作業時間差異とは、標準作業時間と実際作業時間との差額に基づく直接労務費差異をいい、標準作業時間と実際作業時間との差異に標準賃率を乗じて計算したものをいいます。
直接材料費差異と同様に、「賃率差異」と「作業時間差異」は計算式を覚えるよりも、次の図を計算用紙に描いて計算します。

点線で囲んだ部分は、「賃率差異」に含まれることを覚えておきます。
<用語>直接労務費差異・賃率差異・作業時間差異
- ・直接労務費差異 = 標準原価による直接労務費と直接労務費の実際発生額との差額をいい、賃率差異と作業時間差異とに分けることができる。

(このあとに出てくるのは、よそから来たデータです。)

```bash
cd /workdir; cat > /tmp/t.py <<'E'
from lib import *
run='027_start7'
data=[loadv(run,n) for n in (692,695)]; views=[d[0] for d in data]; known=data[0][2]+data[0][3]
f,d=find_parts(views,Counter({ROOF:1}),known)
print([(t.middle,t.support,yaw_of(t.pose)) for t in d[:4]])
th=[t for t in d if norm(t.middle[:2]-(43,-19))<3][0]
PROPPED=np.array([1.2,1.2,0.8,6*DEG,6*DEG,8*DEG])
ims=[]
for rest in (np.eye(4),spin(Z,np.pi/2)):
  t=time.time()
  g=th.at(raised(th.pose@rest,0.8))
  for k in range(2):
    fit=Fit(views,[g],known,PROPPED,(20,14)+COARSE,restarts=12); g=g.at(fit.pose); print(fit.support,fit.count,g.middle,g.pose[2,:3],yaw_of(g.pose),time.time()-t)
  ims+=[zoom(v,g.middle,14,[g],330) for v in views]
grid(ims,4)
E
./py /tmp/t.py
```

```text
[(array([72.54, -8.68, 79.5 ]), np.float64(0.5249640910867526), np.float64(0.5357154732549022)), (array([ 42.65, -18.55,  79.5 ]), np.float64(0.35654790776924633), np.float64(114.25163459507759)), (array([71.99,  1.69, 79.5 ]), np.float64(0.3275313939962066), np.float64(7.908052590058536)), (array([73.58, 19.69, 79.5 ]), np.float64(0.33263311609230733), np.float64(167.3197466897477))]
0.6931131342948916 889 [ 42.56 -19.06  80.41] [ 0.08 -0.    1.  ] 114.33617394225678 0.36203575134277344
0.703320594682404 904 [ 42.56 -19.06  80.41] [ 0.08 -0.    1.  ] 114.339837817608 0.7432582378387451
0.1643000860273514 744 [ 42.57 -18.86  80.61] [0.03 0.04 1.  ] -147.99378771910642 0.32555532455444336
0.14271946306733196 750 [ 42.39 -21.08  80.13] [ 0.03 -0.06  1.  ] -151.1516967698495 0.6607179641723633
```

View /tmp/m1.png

- ・賃率差異 = 標準賃率と実際賃率との差異に基づく直接労務費差異をいい、標準賃率と実際賃率との差異に実際作業時間を乗じて計算したもの
- ・作業時間差異 = 標準作業時間と実際作業時間との差額に基づく直接労務費差異をいい、標準作業時間と実際作業時間との差異に標準賃率を乗じて計算したもの
<Check>直接労務費差異(賃率差異と作業時間差異)の計算式
- ・直接労務費差異 = 標準直接労務費 - 実際直接労務費 = 賃率差異 + 作業時間差異
- ・賃率差異 =(標準賃率 - 実際賃率)× 実際作業時間
- ・作業時間差異 = 標準賃率 ×(標準作業時間 - 実際作業時間)
例題(賃率差異と作業時間差異)
直接材料費差異と同様の問題を掲載します。解き方も同じです。ただし、生産量データは原料費(直接材料費)ではなく「加工費」を使う点が異なります。間違えやすいので注意。
<Check>例題-標準原価計算(賃率差異と作業時間差異)
- 当社はズボンを生産しており、原価計算方法は標準原価計算を採用している。
- 今月の原価活動の状況と必要な数値資料は次の通り(カッコ内の数字は加工費の進捗度と原価)。

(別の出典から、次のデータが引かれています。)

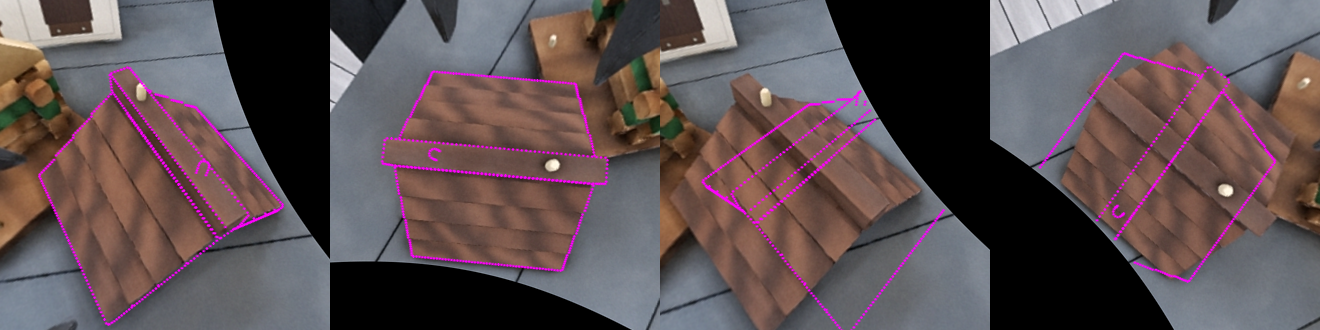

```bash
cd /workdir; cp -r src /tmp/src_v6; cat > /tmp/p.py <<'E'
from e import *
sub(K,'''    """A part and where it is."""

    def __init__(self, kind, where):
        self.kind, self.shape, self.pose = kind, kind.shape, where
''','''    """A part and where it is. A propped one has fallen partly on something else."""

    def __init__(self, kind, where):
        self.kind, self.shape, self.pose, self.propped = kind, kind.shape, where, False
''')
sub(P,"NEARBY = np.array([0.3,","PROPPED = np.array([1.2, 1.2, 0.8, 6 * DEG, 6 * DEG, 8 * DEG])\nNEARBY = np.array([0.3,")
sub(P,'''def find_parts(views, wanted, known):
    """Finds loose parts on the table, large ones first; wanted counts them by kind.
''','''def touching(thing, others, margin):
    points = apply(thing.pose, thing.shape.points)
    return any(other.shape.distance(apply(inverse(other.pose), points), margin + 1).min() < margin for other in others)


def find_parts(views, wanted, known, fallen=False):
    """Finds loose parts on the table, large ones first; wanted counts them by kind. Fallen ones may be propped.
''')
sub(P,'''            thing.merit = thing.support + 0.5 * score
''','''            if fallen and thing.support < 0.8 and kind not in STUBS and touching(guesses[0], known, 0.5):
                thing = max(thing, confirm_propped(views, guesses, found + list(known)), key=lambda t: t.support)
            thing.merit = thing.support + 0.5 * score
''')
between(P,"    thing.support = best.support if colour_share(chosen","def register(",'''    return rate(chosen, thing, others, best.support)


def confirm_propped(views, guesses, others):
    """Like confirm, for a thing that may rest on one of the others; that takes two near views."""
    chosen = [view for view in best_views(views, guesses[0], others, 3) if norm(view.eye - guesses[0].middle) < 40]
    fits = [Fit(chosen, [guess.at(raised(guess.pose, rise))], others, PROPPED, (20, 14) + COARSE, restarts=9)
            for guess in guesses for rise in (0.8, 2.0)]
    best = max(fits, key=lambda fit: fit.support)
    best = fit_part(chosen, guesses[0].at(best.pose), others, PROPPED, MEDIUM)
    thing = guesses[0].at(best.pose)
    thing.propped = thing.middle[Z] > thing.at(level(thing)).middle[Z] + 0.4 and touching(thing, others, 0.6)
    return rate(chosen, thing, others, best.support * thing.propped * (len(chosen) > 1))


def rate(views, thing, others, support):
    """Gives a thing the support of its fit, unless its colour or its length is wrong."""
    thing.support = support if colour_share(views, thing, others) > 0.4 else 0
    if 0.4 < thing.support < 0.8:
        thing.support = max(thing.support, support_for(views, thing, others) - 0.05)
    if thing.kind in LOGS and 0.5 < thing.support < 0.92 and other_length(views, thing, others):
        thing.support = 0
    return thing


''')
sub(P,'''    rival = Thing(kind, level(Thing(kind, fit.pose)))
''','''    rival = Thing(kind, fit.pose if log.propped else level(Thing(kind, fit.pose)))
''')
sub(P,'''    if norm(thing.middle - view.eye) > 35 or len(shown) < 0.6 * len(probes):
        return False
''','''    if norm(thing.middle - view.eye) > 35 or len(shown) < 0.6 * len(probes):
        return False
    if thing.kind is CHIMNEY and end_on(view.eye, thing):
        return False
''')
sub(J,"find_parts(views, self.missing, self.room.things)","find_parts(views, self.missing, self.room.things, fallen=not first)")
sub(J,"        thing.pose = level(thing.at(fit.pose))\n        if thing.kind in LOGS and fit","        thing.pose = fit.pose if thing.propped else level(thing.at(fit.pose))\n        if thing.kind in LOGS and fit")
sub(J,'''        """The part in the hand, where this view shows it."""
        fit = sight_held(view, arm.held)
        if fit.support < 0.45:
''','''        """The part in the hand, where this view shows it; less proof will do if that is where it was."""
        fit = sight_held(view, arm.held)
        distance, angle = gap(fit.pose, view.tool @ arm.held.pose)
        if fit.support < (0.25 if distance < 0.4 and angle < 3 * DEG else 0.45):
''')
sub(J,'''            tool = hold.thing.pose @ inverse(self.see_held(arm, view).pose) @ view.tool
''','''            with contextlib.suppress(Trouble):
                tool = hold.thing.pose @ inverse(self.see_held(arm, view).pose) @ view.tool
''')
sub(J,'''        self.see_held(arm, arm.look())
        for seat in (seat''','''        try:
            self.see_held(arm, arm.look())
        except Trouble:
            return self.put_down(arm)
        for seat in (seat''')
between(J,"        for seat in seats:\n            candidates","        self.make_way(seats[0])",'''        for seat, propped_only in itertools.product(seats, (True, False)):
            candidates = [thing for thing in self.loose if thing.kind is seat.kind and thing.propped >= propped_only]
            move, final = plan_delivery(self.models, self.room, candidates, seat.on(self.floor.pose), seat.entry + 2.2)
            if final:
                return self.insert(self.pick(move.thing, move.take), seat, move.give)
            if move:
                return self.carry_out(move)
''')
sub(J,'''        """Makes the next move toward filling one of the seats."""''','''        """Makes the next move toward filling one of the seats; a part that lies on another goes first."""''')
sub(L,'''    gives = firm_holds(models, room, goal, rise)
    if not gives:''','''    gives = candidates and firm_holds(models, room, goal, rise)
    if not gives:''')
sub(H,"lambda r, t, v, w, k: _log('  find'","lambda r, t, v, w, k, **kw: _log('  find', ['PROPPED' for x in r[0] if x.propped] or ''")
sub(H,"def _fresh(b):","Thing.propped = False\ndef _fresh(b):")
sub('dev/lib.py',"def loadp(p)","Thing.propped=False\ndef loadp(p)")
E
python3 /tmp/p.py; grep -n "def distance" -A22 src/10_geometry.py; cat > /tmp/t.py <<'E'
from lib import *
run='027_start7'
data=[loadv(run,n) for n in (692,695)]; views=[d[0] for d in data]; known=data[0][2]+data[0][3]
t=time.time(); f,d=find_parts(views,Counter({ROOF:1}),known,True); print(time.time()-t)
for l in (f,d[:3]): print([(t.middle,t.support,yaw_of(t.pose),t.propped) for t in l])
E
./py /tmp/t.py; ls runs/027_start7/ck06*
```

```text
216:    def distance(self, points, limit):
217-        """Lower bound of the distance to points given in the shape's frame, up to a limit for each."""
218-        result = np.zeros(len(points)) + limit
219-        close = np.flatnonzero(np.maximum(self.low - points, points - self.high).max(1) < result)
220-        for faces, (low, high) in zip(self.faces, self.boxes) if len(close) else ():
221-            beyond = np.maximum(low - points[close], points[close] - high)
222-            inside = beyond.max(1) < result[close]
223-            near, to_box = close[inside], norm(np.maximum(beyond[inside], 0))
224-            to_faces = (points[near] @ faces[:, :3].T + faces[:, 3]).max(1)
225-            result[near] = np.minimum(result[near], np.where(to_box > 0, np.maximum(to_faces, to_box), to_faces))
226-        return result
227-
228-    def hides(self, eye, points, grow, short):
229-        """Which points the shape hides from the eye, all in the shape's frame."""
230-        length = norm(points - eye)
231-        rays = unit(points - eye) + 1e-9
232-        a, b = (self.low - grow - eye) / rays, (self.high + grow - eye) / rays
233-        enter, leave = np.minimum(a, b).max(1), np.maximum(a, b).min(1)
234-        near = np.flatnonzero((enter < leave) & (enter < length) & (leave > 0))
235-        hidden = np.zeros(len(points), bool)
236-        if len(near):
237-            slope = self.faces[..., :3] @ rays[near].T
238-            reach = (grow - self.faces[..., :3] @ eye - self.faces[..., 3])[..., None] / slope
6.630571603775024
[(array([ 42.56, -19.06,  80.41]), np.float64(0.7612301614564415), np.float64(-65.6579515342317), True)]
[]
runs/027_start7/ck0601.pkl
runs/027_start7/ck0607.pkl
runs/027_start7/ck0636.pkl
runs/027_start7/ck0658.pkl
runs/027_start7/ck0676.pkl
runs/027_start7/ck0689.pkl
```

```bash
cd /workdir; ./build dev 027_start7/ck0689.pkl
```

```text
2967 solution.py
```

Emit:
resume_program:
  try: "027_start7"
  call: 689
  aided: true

- (問題)直接労務費差異を求め、さらに賃率差異と作業時間差異を求めましょう。


<Check>解答-標準原価計算(賃率差異と作業時間差異)
- ・直接労務費差異 = 2,000円(有利差異、貸方差異)
- ・賃率差異 = 42,000円(有利差異、貸方差異)
- ・作業時間差異 = △40,000円(不利差異、借方差異)
<Check>直接労務費差異の計算
- ・直接労務費差異 = 標準直接労務費800,000円(※1) - 実際直接労務費798,000円 = 2,000円(有利差異・貸方差異)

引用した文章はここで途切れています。